La ‘vereda del medio’: donde la poesía y la actuación se fusionan
La formación de María Cristina estuvo marcada por una vecindad ilustre: al lado de su casa vivía el reconocido poeta Monti. Esta cercanía definió su particular visión del arte. «Por un lado tenía la poesía y por el otro lado tenía el teatro. Yo decidí que estaba en la vereda del medio, y que para mí era una sola cosa. Si Shakespeare había escrito sus obras en verso, es lo mismo el género literario», explica la docente, quien asegura que el aprendizaje de la poesía facilita la entonación natural sobre el escenario.
Bajo esa premisa integradora, fundó la Escuela de Declamación y Arte Escénico Juana de Ibarbourou, que posteriormente se transformó en una escuela de teatro. Su pedagogía siempre estuvo orientada a la inclusión y a derribar los miedos de sus estudiantes, incluso cuando dictaba clases a alumnos de Educación Física. A los más escépticos les pedía un solo voto de confianza:
«Que me otorguen el beneficio de la duda y les voy a dar mi materia con toda la pasión del mundo. Entonces ellos sentían que yo no estaba al frente para juzgarlos, sino para animarlos»
A lo largo de sus 50 primeros años de profesión, Soave llevó el teatro a todos los niveles educativos: jardín, primaria, secundaria, terciaria, universitaria y en el ámbito de la discapacidad, un área que toca de cerca su corazón. Junto a su hija Daniela, quien convive con una discapacidad, escribió el libro «Ella y yo por la vida», donde relata el día a día de ese acompañamiento mutuo.
Una gran convocatoria y el estreno de ‘Legado’
Para conmemorar sus 65 años de carrera, la actriz ha decidido realizar una convocatoria abierta a todos sus exalumnos, sin importar la época en la que hayan asistido a sus clases. El objetivo es que utilicen la sala del Teatro La Llave para presentar escenas cortas, sketches o monólogos durante los meses de agosto, septiembre, octubre, noviembre y principios de diciembre. Quienes deseen sumarse a esta propuesta libre y recreativa pueden contactarse directamente al teléfono 3534065325.
El punto culmine de las celebraciones tendrá lugar el próximo 16 de octubre en el Teatro La Llave con la presentación de «Legado», un espectáculo donde Soave interpretará doce poesías universales. La puesta contará con el acompañamiento de los músicos Lucas Arregui, Oscar Bravin y Emiliano Kandico. La reconocida periodista Rebeca Bortoletto estará a cargo de la compaginación del evento y realizará una entrevista en vivo sobre las tablas.

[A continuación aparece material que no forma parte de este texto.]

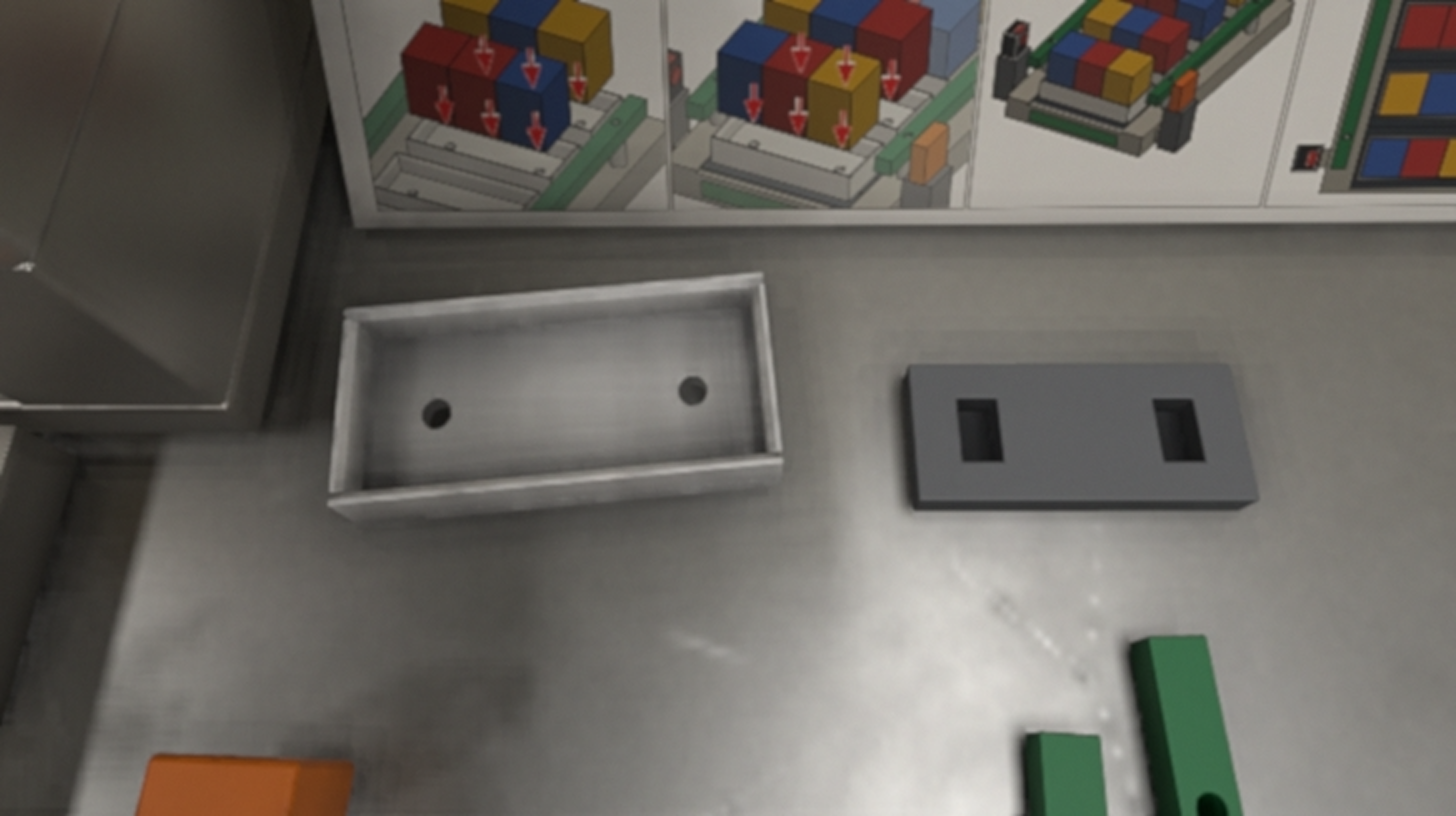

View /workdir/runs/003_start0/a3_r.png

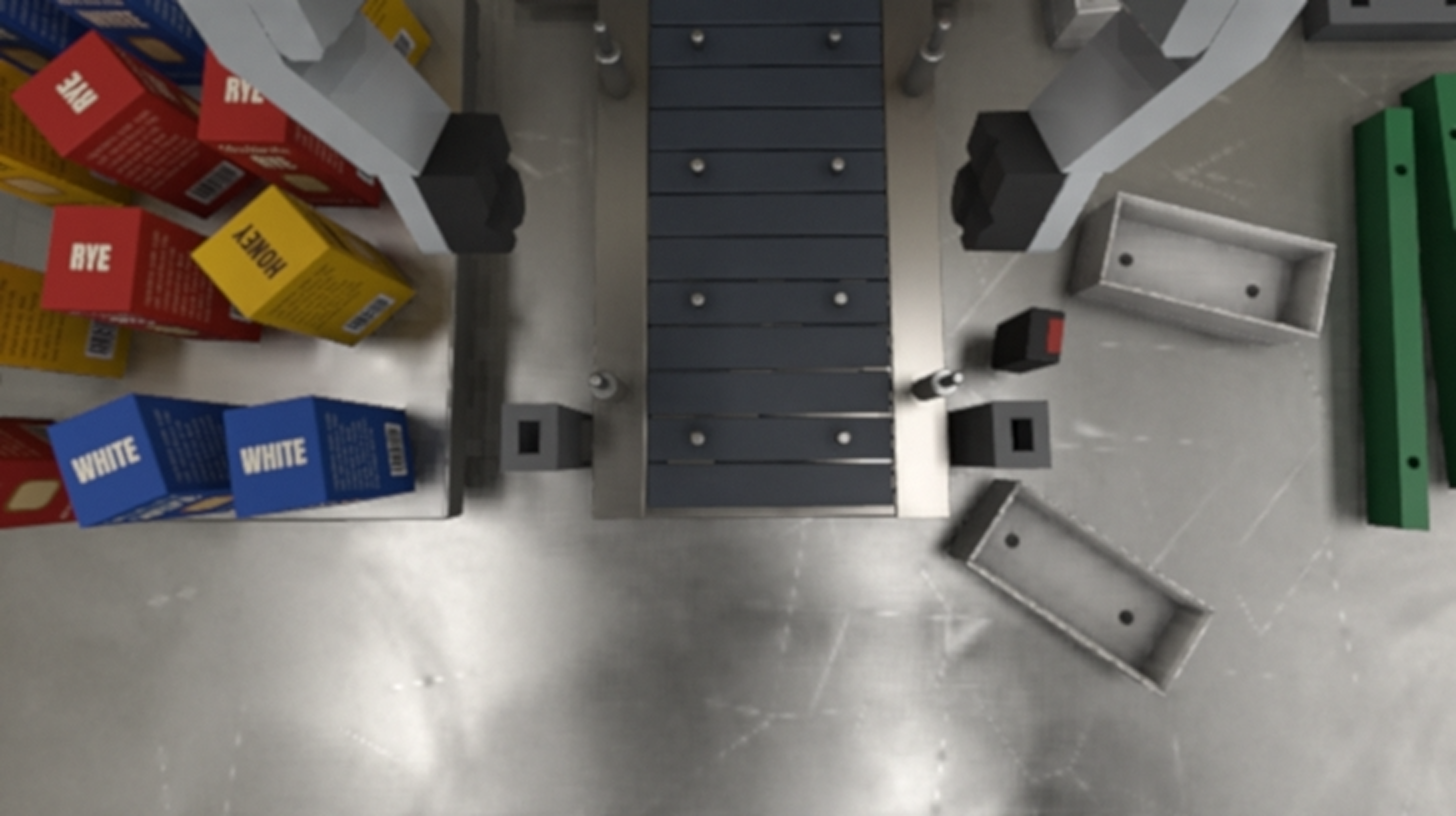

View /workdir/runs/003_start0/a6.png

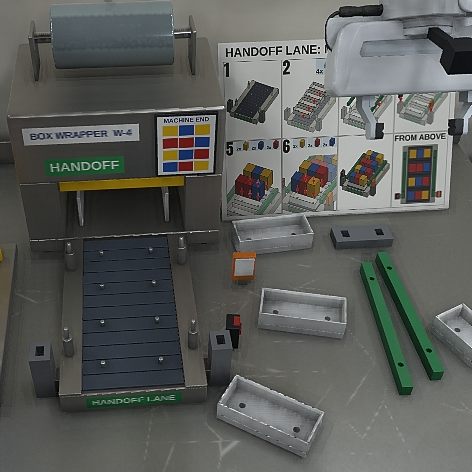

Además de este evento, la incansable creadora ya planifica una segunda edición de «Legado», trabaja en la edición de su próximo libro titulado «Palabras en puja» y coordina talleres en su espacio cultural, donde docentes como Karina Costabella y Agustina Salgado continúan dictando talleres para niños y personas con discapacidad. Para Soave, el teatro sigue siendo una herramienta de transformación social indispensable: «Siento satisfacción, alegría de haber tenido la fortaleza de haber sobrellevado tantos malos ratos… El agradecimiento es al teatro, por eso sigue vigente y no va a morir nunca».